The measure no longer includes language proposed by Rep. John Sarbanes, D-Md., that would have reserved work identified as "closely associated with inherently governmental" to federal employees. Government workers already are required to perform work deemed inherently governmental.
Current law requires agencies to provide "special management attention to functions that are closely associated with inherently governmental functions." These are generally jobs, such as assisting in contract management or evaluating another contractor's performance, that are not statutorily prohibited from outsourcing but require strict oversight and management.
The Sarbanes amendment, however, would have required agencies to ensure that "contracts do not include to the maximum extent practicable functions that are closely associated with inherently governmental functions."
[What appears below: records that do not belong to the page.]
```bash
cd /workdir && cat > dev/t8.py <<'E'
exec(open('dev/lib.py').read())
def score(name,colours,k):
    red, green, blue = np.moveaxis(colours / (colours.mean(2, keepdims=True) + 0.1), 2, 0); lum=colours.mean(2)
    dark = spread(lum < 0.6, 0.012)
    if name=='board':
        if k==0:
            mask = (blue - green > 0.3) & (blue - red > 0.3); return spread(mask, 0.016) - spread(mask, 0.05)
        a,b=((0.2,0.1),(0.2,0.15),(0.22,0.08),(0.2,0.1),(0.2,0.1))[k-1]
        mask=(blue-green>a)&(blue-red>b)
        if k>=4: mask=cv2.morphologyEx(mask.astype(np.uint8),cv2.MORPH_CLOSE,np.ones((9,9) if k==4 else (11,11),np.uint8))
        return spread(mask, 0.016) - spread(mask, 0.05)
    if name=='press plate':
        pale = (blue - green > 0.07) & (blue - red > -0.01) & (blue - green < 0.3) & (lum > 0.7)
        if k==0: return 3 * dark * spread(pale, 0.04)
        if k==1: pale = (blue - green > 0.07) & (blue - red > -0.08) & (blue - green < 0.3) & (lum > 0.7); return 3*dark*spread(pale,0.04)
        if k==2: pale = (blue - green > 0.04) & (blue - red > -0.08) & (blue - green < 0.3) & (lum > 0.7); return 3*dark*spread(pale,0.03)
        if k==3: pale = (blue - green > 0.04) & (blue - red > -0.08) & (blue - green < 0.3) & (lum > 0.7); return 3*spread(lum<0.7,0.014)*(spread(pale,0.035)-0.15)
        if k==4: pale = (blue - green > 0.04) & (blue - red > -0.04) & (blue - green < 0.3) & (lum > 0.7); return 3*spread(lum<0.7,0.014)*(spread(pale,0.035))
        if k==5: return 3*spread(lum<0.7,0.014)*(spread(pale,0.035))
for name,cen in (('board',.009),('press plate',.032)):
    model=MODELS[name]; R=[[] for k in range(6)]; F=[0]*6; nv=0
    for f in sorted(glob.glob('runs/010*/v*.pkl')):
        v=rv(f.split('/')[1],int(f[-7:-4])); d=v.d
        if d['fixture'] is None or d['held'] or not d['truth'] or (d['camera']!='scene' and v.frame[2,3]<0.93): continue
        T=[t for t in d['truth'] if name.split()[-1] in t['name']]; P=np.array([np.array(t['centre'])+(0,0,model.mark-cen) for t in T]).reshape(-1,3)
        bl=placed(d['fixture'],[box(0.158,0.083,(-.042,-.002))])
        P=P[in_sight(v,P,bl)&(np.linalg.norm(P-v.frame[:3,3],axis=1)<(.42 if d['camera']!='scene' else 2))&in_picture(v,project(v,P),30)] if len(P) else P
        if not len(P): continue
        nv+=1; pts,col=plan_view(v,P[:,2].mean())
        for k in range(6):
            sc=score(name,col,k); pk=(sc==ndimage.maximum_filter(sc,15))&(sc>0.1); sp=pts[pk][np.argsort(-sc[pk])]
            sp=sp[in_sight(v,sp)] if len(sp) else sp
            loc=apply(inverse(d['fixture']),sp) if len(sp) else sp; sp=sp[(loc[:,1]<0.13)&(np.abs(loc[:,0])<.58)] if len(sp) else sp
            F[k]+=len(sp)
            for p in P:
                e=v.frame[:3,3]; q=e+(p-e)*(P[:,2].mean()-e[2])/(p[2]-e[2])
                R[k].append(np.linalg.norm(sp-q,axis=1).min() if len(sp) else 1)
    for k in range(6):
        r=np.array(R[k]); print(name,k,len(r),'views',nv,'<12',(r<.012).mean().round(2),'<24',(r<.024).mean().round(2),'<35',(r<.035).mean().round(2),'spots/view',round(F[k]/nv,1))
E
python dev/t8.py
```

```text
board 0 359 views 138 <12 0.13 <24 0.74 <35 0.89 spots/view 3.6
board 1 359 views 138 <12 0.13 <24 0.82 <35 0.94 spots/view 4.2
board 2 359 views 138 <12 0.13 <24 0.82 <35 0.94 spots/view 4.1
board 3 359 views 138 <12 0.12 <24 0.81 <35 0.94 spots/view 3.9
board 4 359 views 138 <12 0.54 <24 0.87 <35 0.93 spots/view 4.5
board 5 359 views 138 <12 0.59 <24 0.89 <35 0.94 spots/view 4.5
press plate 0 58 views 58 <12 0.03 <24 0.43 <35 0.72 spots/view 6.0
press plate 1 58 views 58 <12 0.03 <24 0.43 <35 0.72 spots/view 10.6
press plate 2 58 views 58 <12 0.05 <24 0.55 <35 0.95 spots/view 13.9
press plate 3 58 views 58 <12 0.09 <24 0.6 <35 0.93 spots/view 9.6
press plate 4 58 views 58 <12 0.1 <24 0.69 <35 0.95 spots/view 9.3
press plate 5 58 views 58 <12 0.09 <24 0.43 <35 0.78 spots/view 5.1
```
Lawmakers included similar insourcing language in the fiscal 2011 omnibus bill that Senate leaders pulled from the floor last week. Rather, lawmakers passed a continuing resolution, funding the government through March 4.
The now-defunct omnibus also included language requiring agencies, before announcing a public-private job competition, to submit a report to the Office of Management and Budget. The report would have detailed the actions taken to convert contractor jobs to federal employees for functions deemed inherently governmental, closely associated with governmental functions, or critical to an agency's mission.
Industry officials strongly opposed all insourcing provisions, arguing they would accelerate private sector job losses, reduce state and local tax revenues, and substantially increase costs to taxpayers.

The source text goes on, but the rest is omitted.